Qualcuno si chiederà: dove stiamo andando? Ma è proprio questa la domanda che non è lecito farsi. Ciò che arriva dal futuro, le questioni da affrontare, la stessa complessità del presente, è semplicemente negata: vi ricordate quando non c’erano gli stranieri (e i neri soprattutto)? Quando le persone omosessuali non avevano pretese? Quando c’erano la famiglia, le pattine e il tinello? Se pensate che stia esagerando, sappiate che questo è esattamente il contenuto del libro politico più acquistato nel 2023.


In tutto questo, l’opposizione non ha preso coraggio e oltre a ripetere vaghe formule di alleanza in versione di sommatoria e fotografia dell’esistente, non ha da offrire un progetto e non ha una speranza da dare.


Hanno vinto gli altri, per demeriti dell’attuale opposizione, come sappiamo. E il quadro non sembra cambiare affatto, se non in peggio, perché l’attuale compagine di governo è dedita soprattutto all’occupazione del potere, cosa che storicamente le riesce benissimo.

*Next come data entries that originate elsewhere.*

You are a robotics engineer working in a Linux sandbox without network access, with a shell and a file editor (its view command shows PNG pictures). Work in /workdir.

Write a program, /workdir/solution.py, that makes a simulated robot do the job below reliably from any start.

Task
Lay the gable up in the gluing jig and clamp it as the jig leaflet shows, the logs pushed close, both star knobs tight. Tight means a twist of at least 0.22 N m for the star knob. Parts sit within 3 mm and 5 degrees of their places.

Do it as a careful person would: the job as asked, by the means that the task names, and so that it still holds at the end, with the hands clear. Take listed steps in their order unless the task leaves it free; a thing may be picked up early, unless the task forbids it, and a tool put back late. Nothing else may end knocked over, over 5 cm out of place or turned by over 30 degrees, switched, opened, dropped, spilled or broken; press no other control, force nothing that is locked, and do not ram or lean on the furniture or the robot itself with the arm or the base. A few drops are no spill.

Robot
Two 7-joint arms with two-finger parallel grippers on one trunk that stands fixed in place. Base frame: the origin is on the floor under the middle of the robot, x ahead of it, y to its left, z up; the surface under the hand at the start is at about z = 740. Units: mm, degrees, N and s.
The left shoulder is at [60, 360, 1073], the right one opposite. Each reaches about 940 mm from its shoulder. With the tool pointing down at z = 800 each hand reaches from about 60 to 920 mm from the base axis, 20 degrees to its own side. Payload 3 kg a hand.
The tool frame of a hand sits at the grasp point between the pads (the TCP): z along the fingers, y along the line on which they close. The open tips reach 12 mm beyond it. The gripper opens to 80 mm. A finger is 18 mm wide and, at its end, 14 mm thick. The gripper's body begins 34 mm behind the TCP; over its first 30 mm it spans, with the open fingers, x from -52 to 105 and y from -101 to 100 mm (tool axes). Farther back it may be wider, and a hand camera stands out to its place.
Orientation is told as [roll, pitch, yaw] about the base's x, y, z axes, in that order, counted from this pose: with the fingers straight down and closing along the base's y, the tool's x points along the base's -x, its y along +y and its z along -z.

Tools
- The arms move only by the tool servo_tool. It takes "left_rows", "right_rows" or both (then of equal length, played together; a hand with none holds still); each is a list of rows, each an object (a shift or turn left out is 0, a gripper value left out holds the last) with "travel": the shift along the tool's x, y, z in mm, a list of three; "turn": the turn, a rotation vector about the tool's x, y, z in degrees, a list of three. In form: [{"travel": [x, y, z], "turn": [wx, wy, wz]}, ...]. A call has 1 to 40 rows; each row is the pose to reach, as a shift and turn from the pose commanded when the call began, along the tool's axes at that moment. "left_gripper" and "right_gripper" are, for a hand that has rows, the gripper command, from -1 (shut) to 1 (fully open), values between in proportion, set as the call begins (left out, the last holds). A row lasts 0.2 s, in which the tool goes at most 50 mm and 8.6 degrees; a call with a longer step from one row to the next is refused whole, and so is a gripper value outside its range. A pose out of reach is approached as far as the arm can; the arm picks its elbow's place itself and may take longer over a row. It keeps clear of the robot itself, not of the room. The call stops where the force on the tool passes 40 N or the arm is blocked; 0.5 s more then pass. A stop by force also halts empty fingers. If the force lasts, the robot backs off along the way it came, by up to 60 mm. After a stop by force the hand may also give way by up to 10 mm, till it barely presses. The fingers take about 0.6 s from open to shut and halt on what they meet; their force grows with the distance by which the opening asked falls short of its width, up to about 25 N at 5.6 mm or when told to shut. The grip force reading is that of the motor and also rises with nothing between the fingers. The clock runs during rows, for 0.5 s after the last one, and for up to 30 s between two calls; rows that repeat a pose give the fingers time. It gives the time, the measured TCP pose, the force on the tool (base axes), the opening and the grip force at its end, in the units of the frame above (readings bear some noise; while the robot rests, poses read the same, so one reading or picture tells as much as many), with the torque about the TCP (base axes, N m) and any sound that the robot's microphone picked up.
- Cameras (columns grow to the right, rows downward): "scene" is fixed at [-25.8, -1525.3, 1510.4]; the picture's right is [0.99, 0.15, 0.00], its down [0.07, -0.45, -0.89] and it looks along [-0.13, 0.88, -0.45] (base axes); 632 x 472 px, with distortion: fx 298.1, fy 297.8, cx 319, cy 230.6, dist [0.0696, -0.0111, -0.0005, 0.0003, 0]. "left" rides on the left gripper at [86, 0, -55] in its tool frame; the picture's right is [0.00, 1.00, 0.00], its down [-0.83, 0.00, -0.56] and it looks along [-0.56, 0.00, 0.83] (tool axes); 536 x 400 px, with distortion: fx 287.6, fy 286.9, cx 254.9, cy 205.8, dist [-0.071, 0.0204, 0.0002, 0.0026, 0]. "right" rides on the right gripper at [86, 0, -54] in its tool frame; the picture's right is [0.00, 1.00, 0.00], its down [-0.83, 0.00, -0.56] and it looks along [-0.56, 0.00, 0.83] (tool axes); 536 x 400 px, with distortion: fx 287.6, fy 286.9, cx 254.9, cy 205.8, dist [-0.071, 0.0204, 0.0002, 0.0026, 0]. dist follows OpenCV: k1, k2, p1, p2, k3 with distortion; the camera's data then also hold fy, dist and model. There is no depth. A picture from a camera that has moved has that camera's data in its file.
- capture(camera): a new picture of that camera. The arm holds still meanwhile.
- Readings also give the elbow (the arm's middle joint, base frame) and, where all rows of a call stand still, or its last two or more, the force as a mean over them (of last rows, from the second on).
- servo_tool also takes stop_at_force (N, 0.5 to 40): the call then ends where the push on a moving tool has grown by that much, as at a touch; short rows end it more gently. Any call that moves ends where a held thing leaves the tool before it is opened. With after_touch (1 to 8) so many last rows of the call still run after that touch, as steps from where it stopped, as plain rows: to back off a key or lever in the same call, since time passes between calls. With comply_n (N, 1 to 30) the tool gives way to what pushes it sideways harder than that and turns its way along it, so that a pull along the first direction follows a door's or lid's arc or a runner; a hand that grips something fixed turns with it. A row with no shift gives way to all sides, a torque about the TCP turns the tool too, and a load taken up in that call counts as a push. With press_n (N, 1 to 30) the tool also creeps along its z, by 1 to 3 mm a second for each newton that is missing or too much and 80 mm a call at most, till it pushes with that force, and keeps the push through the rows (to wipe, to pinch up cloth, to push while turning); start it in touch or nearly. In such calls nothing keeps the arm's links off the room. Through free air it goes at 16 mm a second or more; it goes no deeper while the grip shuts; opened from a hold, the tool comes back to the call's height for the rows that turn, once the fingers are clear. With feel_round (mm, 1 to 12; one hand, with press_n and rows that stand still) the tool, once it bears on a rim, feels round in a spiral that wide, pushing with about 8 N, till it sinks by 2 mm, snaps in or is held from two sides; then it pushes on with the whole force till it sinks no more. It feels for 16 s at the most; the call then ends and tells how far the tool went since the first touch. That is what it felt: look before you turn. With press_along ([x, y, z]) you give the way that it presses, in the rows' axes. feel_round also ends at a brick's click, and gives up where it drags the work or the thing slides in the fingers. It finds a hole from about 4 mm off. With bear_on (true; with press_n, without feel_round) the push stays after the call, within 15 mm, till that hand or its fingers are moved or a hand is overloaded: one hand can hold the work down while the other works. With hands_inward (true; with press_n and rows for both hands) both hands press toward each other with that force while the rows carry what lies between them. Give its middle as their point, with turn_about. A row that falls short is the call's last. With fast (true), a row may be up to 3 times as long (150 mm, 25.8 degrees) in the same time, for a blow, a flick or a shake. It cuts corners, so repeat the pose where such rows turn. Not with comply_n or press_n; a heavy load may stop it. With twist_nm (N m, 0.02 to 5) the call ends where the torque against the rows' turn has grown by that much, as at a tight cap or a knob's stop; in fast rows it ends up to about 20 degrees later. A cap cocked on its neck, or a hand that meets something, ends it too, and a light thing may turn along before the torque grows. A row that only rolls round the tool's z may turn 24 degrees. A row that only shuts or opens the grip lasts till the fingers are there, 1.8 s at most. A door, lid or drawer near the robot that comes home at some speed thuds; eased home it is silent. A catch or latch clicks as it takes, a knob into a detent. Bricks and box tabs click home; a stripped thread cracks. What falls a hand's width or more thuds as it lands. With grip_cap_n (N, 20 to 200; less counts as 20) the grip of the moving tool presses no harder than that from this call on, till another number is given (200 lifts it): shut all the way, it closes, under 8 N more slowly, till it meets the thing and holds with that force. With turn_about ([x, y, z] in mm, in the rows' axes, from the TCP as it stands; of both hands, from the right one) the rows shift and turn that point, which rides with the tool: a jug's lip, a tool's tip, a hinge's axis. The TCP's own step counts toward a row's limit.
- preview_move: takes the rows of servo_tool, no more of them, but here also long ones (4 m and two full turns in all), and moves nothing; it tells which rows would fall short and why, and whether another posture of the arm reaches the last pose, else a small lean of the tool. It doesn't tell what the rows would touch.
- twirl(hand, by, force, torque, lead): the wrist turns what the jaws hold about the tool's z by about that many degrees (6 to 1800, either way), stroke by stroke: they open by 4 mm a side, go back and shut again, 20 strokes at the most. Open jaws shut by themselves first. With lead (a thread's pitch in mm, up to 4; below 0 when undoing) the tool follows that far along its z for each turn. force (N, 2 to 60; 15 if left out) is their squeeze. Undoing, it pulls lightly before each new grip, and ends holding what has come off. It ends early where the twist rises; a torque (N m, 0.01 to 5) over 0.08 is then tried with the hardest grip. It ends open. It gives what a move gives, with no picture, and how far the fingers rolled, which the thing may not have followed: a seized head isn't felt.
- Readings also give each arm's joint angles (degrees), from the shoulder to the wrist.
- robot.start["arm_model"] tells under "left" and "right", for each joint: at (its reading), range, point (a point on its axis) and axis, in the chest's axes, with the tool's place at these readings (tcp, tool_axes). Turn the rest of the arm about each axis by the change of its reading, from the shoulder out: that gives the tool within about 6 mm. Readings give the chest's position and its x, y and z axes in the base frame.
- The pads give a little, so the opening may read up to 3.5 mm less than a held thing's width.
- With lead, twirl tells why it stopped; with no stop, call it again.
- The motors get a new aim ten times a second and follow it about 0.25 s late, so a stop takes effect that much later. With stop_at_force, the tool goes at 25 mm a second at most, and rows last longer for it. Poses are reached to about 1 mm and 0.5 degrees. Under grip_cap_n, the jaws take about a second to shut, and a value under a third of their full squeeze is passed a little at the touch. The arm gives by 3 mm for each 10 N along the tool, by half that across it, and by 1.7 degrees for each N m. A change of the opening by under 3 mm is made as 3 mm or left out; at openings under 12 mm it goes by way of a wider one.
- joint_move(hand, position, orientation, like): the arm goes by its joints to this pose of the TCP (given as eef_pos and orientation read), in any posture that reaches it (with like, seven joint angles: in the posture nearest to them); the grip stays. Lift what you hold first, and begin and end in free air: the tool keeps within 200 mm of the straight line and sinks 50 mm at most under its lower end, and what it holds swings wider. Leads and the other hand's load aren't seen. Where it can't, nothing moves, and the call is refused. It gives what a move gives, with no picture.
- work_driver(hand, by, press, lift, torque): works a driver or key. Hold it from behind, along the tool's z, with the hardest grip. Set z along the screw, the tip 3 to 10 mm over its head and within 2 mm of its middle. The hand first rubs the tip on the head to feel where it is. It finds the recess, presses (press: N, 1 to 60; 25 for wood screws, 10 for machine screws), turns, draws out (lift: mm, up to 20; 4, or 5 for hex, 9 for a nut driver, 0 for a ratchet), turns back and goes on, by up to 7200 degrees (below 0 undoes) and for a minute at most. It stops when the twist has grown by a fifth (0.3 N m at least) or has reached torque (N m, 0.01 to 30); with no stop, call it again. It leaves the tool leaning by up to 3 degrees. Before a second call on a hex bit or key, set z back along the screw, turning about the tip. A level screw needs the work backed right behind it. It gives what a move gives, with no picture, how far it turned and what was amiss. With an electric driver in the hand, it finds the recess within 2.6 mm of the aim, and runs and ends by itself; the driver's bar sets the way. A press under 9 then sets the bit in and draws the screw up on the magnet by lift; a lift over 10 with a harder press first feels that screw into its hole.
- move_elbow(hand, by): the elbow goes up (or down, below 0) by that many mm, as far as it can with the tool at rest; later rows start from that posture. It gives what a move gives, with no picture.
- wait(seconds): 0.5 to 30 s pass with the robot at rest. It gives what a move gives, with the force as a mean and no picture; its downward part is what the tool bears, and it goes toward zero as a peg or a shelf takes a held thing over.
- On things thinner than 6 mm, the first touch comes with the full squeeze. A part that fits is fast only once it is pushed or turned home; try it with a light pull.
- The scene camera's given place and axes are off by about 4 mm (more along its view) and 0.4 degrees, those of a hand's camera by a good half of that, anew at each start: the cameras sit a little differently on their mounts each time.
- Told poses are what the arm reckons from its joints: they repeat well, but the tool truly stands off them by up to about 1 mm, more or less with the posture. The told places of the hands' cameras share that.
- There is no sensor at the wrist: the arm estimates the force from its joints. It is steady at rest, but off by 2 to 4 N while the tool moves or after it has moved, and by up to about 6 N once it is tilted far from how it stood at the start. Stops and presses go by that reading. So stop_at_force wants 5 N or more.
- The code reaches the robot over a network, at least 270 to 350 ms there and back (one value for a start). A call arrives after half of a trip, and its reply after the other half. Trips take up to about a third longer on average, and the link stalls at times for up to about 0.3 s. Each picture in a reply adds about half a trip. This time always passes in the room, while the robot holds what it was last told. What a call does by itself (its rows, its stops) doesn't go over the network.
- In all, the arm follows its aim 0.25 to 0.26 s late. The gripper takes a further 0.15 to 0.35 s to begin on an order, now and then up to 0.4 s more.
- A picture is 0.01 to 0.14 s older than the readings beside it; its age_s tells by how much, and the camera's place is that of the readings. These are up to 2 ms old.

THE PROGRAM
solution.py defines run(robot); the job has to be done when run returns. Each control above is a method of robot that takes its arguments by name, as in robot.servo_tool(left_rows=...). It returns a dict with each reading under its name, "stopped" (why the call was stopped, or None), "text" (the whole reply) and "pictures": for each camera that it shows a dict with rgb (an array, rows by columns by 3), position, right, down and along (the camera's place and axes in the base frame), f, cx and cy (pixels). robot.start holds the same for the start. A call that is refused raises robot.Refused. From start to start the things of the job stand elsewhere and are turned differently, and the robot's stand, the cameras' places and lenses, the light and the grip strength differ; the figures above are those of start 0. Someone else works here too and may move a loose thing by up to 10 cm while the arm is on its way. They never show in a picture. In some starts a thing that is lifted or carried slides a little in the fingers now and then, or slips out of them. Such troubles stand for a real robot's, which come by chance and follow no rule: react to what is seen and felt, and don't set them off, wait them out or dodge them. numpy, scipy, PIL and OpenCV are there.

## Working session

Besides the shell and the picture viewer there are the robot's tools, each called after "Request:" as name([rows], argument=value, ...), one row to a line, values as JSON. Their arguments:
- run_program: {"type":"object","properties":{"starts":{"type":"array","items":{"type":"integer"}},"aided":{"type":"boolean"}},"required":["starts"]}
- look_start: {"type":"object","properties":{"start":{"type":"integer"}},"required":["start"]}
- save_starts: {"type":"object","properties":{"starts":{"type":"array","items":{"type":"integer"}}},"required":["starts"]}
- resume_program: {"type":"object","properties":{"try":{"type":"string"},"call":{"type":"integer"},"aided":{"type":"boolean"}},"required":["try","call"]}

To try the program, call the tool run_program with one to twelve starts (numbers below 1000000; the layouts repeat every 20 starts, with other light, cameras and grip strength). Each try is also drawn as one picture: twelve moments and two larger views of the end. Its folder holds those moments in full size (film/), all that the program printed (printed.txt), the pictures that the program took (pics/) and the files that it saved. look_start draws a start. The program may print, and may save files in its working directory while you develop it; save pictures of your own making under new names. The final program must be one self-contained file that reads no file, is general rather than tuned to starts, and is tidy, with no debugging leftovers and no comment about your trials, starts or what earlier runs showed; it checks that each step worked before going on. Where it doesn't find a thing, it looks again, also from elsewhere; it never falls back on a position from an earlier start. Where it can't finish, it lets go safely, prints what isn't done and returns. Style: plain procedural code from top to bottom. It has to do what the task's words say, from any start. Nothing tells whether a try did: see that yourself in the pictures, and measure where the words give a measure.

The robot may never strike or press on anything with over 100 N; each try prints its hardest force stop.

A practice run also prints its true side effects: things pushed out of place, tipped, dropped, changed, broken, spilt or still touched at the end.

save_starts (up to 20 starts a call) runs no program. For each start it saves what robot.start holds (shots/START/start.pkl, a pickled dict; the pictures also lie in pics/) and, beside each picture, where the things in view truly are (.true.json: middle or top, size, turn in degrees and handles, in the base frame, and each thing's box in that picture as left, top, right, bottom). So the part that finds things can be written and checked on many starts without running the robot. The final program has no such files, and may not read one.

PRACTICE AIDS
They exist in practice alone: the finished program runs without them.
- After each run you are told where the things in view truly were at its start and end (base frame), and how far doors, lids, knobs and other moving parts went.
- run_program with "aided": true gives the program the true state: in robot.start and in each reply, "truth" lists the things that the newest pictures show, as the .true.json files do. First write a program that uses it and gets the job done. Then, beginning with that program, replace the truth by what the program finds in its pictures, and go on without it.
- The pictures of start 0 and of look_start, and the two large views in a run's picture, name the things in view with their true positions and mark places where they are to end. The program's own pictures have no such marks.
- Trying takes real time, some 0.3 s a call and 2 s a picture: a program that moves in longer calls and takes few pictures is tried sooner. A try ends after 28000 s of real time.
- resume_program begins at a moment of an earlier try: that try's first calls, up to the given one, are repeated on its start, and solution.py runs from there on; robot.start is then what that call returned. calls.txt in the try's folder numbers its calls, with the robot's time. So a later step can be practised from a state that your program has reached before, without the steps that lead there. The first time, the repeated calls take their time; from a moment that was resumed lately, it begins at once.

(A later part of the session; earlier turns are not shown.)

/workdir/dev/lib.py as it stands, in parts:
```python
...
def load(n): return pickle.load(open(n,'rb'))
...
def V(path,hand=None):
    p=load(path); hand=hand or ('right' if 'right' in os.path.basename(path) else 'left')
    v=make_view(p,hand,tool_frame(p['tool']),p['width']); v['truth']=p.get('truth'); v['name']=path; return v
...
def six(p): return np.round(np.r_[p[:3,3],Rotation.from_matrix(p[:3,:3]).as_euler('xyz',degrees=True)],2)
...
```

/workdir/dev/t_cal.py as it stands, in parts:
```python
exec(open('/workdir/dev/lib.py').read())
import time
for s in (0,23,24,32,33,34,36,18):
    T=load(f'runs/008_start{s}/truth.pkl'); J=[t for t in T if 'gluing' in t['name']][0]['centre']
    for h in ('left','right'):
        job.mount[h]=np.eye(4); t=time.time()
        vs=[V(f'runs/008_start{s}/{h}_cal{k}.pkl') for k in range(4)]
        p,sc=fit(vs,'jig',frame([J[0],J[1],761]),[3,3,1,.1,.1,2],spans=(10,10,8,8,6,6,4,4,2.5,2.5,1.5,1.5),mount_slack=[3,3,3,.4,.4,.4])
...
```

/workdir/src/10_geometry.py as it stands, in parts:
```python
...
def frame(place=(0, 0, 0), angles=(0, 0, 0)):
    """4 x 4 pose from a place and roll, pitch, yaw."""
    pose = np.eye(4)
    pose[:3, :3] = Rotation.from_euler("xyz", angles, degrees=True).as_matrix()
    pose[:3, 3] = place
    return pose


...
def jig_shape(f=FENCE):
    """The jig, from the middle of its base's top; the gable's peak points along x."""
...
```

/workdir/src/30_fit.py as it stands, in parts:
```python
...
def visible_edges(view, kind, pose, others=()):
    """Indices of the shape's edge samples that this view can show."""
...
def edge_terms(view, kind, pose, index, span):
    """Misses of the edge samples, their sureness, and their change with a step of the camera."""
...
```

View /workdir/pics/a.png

Il 2024 sarà l’anno delle riforme istituzionali, e non è affatto detto che finisca come le altre volte, perché il paese scivola e chissà che il premierato non trovi fortuna. Per evitarlo, ci vuole qualcosa di molto diverso da ciò che vediamo: altrimenti si andrà di male in peggio. Del resto, non si stava meglio quando si stava peggio? Ecco, in sintesi, l’attuale fase politica.